– Rose me reproche de n’être bon à rien et d’avoir les cheveux roux, fis-je avec humeur.


– Je ne lui reproche pas ses cheveux, dit Rose; ce n’est pas de sa faute.


– Les cheveux roux apparaissent ainsi au moins une fois par génération dans notre famille, repartit mon frère; le nez droit aussi. Rodolphe a le nez et les cheveux.


– C’est extrêmement contrariant, reprit Rose, très rouge.


– Cela ne me déplaît pas,» fis-je. Et, me levant, je m’inclinai profondément devant le portrait de la comtesse Amélie.


Ma belle-sœur jeta un petit cri d’impatience.


«Combien j’aimerais, Robert, que vous fissiez enlever ce portrait!


– Ma chérie… fit-il doucement.


– Bonté du ciel! m’écriai-je.


– On pourrait au moins oublier, continua-t-elle.


– Ce serait difficile, Rodolphe étant là, reprit Robert en secouant la tête.


– Et pourquoi vouloir qu’on oublie?


– Rodolphe!» s’écria Rose d’un ton indigné et en rougissant, ce qui la rendait encore plus jolie.


Je me mis à rire et me replongeai dans mon œuf. J’avais opéré une heureuse diversion. Rose ne songeait plus à me reprocher ma paresse. Pour clore la discussion et aussi, je dois l’avouer, pour pousser à bout ma sévère petite belle-sœur, je repris:


«Il ne me déplaît pas d’être un Elphberg, au contraire.»


Lorsque je lis un roman, je n’hésite jamais à sauter les explications préliminaires, et cependant, écrivant moi-même une histoire, je reconnais qu’elles sont indispensables. Comment, par exemple, pourrais-je me dispenser d’expliquer pourquoi mon nez et la couleur de mes cheveux exaspéraient ma belle-sœur, et pourquoi je me gratifiais du nom d’Elphberg?

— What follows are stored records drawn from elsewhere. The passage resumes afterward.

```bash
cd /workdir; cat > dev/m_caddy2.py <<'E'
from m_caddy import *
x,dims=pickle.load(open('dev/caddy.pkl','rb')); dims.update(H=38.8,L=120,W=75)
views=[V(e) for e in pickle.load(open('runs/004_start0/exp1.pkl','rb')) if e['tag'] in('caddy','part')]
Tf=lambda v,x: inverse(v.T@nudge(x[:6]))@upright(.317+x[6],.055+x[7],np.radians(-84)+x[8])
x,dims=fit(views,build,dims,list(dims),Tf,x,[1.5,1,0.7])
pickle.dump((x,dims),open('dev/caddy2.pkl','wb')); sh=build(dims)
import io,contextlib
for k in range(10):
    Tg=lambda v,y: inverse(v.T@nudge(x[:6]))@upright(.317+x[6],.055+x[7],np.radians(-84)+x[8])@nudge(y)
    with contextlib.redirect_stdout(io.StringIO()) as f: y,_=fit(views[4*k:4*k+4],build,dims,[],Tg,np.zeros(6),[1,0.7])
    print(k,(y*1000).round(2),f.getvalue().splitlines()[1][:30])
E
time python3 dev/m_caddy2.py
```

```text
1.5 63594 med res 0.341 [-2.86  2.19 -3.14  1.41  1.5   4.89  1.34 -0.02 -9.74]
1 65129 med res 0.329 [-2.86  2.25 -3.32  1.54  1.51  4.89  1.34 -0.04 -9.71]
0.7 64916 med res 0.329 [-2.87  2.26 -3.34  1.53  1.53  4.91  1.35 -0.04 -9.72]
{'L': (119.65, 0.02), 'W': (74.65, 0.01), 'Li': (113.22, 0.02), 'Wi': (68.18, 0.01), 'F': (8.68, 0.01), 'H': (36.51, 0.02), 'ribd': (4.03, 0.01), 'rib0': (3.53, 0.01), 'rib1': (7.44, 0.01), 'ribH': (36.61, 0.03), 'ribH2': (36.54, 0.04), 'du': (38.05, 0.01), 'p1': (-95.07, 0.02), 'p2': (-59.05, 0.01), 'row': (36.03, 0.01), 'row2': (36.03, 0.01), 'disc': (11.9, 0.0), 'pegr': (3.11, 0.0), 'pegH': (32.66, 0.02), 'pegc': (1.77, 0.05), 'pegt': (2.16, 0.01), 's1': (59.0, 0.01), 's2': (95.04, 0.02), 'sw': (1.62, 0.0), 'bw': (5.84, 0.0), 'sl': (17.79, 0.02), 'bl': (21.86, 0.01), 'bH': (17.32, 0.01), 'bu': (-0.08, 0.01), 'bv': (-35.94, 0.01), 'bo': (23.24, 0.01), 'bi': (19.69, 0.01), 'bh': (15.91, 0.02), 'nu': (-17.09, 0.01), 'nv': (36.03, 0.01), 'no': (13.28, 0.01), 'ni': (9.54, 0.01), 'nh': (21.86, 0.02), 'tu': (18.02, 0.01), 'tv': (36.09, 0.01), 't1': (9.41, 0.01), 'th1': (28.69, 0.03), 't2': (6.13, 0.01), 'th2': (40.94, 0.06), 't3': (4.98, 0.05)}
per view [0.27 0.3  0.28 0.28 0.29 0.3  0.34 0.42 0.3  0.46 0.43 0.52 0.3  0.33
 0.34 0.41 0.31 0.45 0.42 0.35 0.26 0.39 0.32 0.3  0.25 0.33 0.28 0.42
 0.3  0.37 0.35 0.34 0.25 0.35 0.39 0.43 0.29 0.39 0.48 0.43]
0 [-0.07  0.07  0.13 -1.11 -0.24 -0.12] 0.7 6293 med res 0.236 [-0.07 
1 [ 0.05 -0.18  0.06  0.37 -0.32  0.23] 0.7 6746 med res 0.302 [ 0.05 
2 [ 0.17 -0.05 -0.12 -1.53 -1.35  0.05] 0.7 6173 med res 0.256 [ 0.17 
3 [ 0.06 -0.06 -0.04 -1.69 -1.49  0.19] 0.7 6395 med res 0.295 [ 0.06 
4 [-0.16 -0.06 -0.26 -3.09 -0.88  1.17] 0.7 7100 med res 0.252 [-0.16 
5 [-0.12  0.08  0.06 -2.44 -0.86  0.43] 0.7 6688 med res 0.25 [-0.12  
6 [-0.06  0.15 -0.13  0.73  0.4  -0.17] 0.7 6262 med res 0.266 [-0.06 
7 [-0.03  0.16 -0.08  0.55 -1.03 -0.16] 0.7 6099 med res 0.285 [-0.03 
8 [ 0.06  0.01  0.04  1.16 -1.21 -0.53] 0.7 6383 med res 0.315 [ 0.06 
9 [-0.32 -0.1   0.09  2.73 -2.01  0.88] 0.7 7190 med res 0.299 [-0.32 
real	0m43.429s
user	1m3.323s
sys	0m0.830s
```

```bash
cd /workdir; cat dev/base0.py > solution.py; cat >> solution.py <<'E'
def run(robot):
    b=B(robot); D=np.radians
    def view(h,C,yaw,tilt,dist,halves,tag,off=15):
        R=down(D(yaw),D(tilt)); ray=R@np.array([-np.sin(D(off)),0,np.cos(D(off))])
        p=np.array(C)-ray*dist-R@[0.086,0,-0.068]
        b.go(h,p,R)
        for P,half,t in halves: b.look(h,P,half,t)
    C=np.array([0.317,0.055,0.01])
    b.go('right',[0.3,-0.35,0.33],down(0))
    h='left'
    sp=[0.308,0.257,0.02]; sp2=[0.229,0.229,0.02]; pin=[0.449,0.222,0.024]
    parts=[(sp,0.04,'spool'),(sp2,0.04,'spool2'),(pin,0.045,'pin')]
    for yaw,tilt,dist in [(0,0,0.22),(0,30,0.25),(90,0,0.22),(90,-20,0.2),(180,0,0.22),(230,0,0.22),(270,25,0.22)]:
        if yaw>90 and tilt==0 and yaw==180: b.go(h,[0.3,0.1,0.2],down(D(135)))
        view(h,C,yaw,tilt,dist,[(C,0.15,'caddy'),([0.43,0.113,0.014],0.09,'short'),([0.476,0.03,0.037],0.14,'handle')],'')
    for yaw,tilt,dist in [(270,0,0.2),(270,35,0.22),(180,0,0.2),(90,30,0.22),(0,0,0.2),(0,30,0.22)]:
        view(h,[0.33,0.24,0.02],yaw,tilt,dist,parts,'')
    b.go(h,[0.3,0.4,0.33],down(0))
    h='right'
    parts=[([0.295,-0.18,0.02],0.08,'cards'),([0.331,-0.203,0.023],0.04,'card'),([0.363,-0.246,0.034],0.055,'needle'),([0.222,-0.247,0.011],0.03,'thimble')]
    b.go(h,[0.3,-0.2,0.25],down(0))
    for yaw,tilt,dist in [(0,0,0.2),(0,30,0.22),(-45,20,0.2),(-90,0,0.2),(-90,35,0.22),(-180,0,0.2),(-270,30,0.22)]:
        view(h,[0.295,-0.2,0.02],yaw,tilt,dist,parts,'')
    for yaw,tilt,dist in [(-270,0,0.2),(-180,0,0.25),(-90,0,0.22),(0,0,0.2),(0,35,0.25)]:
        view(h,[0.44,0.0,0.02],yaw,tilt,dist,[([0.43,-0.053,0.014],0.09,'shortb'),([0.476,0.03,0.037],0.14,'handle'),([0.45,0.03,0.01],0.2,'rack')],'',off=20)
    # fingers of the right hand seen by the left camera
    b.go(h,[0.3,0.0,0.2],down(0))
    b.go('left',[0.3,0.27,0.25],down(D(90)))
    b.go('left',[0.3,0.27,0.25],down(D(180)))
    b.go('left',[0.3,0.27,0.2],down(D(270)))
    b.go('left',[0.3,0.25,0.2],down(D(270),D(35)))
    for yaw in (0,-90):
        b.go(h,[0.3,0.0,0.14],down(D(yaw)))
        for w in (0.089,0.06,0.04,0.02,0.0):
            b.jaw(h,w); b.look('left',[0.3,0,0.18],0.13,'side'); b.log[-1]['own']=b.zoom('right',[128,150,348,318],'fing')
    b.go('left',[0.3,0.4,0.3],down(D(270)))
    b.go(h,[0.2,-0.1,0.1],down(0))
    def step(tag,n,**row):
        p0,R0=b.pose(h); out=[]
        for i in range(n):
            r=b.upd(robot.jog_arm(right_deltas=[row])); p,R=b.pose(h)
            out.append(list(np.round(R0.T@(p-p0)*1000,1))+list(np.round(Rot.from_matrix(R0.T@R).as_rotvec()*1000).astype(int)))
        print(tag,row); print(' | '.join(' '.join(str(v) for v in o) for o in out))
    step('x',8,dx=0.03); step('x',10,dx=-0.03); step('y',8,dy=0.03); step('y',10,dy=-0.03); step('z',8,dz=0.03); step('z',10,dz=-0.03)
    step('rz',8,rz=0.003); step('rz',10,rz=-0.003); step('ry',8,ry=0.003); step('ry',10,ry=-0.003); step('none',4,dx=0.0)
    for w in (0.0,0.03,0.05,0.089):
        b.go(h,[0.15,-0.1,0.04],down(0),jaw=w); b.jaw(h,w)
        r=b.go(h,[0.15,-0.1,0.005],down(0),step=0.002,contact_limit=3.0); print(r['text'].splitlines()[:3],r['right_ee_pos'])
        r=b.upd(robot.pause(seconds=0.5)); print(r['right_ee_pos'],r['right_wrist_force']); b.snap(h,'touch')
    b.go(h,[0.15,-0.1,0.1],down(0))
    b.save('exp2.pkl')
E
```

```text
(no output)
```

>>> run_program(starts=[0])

Si considérée, si ancienne que soit la famille des Rassendyll, elle n’est pourtant point de sang royal comme celle des Elphberg; elle n’est même point alliée à une maison royale. Quel est donc le lien qui unit la famille régnante de Ruritanie et les Rassendyll, Strelsau et le château de Zenda au manoir de Burlesdon?